Cultural and Institutional Barriers to Smarter Regulation

Testimony before the House Committee on Transportation and Infrastructure, Subcommittee on Water Resources and Environment

Good morning, Chairman Graves, Ranking Member Napolitano, and members of the subcommittee. Thank you for inviting me here to testify today.

I am an economist and senior research fellow at the Mercatus Center, a 501(c)(3) research, educational, and outreach organization affiliated with George Mason University in Arlington and Fairfax, Virginia. I’ve previously served as a senior economist at the Joint Economic Committee and as deputy director of the Office of Policy Planning at the Federal Trade Commission.
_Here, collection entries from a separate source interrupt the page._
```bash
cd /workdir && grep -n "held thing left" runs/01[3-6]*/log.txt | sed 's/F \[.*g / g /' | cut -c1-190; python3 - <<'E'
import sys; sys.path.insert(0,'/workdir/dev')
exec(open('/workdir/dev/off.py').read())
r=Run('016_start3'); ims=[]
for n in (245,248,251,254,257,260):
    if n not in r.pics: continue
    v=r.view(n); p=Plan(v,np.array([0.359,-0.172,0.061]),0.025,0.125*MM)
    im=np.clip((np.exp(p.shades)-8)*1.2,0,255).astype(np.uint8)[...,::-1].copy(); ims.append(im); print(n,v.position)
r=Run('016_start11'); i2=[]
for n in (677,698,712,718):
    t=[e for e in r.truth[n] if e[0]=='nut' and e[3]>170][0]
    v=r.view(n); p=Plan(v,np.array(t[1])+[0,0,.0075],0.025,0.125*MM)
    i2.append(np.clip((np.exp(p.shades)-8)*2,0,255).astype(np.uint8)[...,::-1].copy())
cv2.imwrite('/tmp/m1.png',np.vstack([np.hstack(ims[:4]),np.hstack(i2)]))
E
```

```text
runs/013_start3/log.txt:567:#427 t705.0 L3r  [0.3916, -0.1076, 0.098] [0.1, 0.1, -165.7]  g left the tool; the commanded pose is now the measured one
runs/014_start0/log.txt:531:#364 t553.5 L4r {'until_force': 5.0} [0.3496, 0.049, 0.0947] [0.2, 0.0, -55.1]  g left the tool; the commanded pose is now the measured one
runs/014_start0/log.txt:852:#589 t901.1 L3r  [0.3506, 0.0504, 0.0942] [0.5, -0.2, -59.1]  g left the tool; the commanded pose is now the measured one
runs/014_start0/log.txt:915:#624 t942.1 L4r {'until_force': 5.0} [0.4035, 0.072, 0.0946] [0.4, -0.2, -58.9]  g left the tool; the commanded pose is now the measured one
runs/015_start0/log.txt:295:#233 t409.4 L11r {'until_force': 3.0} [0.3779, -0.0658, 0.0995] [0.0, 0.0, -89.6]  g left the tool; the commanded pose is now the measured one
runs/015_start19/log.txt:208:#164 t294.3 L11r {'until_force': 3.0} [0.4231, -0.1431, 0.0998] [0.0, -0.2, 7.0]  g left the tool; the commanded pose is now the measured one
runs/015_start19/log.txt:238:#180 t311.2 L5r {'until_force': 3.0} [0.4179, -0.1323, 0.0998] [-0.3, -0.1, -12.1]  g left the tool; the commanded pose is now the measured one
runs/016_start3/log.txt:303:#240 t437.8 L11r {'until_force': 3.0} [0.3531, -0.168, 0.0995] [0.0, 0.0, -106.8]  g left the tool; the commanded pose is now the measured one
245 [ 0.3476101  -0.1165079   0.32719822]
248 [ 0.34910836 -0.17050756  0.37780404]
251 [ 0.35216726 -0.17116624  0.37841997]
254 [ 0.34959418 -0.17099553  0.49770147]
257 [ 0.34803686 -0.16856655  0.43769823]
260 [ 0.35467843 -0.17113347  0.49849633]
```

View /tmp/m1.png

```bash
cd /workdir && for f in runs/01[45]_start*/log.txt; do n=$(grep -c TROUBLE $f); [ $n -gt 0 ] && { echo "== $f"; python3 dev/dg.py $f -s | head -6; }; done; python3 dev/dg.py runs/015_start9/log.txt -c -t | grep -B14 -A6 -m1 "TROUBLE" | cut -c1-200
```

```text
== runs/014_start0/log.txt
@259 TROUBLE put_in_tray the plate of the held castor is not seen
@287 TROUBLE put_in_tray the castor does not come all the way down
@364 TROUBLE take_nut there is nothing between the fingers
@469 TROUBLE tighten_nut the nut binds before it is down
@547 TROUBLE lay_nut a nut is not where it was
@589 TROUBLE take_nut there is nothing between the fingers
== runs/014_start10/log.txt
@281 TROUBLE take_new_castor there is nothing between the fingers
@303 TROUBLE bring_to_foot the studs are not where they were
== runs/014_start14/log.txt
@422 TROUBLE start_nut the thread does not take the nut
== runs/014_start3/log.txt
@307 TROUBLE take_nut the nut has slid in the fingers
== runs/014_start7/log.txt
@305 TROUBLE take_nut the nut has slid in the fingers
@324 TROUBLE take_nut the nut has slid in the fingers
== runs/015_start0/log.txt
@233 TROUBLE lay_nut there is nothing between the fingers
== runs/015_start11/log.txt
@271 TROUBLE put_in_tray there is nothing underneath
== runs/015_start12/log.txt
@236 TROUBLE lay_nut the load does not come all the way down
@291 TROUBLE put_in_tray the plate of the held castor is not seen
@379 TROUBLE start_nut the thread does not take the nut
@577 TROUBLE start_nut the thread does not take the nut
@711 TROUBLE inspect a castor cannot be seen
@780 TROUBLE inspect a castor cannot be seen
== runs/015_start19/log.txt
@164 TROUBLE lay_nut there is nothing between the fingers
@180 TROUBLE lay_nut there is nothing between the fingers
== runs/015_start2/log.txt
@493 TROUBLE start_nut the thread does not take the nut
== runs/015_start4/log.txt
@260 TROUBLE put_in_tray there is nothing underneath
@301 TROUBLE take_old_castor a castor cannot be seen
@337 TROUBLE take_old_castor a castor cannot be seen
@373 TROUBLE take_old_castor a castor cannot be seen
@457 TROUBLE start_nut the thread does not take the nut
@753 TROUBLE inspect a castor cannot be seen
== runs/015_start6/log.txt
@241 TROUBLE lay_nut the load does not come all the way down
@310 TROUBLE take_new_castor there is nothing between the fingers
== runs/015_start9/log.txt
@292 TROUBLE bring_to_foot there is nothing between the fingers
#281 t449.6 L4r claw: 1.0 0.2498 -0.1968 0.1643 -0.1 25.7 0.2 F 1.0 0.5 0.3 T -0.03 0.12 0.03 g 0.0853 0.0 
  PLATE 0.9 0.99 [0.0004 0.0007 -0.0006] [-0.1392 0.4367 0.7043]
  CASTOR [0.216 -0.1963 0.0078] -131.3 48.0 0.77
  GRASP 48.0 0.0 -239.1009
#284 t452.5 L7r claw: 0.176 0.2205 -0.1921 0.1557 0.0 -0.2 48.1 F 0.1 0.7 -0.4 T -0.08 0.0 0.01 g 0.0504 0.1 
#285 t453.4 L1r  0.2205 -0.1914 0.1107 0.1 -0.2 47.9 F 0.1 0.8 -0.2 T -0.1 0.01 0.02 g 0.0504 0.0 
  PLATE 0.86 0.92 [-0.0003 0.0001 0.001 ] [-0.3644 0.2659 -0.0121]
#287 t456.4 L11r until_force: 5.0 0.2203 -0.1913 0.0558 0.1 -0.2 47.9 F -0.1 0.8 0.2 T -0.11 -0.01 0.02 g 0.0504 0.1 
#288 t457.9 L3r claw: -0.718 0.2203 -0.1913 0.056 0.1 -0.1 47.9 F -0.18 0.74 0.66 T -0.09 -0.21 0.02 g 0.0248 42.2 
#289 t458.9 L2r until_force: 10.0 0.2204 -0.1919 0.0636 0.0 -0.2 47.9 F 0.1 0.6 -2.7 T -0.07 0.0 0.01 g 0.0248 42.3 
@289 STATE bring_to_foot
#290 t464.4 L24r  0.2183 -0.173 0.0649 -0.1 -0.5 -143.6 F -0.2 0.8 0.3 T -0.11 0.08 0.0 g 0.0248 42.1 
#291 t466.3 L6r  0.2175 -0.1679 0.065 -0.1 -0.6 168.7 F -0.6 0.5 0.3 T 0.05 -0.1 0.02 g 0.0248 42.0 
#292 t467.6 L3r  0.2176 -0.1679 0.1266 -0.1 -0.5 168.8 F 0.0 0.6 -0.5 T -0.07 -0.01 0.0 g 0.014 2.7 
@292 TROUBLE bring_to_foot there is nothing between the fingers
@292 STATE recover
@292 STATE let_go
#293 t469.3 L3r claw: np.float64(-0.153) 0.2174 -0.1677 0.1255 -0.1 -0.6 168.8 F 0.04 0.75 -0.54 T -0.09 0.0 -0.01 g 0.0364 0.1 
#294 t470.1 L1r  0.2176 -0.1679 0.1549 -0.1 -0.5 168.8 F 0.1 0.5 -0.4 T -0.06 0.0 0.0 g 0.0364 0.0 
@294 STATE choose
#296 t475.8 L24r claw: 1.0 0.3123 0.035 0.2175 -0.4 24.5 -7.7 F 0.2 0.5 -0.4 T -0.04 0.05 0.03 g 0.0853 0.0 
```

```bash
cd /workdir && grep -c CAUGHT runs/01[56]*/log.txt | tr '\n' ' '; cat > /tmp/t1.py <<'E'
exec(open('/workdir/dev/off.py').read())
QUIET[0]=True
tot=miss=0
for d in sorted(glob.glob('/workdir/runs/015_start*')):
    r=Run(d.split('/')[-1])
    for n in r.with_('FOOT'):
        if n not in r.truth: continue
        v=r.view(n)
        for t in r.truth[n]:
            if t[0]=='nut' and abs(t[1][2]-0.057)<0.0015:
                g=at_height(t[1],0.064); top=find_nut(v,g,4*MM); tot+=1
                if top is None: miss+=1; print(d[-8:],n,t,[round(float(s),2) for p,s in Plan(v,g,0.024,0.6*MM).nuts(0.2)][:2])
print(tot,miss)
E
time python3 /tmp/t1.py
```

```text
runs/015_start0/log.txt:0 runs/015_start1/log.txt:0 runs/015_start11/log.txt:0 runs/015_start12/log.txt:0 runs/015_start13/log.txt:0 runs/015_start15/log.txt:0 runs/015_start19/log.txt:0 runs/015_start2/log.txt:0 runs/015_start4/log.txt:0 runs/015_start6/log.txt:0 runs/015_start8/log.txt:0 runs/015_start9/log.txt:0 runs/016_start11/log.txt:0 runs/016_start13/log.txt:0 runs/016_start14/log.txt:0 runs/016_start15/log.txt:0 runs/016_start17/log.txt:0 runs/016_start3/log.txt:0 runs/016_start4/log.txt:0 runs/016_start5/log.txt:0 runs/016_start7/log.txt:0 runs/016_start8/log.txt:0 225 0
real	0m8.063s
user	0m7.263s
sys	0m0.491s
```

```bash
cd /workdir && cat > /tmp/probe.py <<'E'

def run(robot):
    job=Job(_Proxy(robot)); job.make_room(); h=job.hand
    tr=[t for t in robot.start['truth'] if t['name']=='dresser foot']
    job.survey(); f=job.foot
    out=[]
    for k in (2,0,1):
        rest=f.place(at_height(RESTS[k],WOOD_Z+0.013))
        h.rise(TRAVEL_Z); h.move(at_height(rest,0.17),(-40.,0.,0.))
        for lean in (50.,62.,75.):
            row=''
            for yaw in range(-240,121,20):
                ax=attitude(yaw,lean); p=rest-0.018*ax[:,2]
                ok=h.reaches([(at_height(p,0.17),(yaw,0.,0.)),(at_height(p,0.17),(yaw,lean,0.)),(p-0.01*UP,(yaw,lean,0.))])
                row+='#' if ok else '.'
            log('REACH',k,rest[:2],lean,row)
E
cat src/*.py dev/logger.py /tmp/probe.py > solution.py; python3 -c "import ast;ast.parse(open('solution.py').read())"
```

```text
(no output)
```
My principal research for the last 25 years has focused on the regulatory process, government performance, and the effects of government regulation. For these reasons, I’m delighted to testify on today’s topic.

I’d like to discuss three broad problems with the US regulatory process, explain how those problems cause undesirable results, and suggest some solutions that focus on altering the underlying culture and incentives that gave rise to the problems. The three problems are: (1) a regulatory focus on activities and outputs, rather than results; (2) significant deficiencies in the underlying analysis that is supposed to inform regulatory decisions, and (3) “ready-fire-aim” rulemaking. This written testimony summarizes these points. Further explanation, along with supporting empirical evidence, can be found in the research papers cited in this testimony.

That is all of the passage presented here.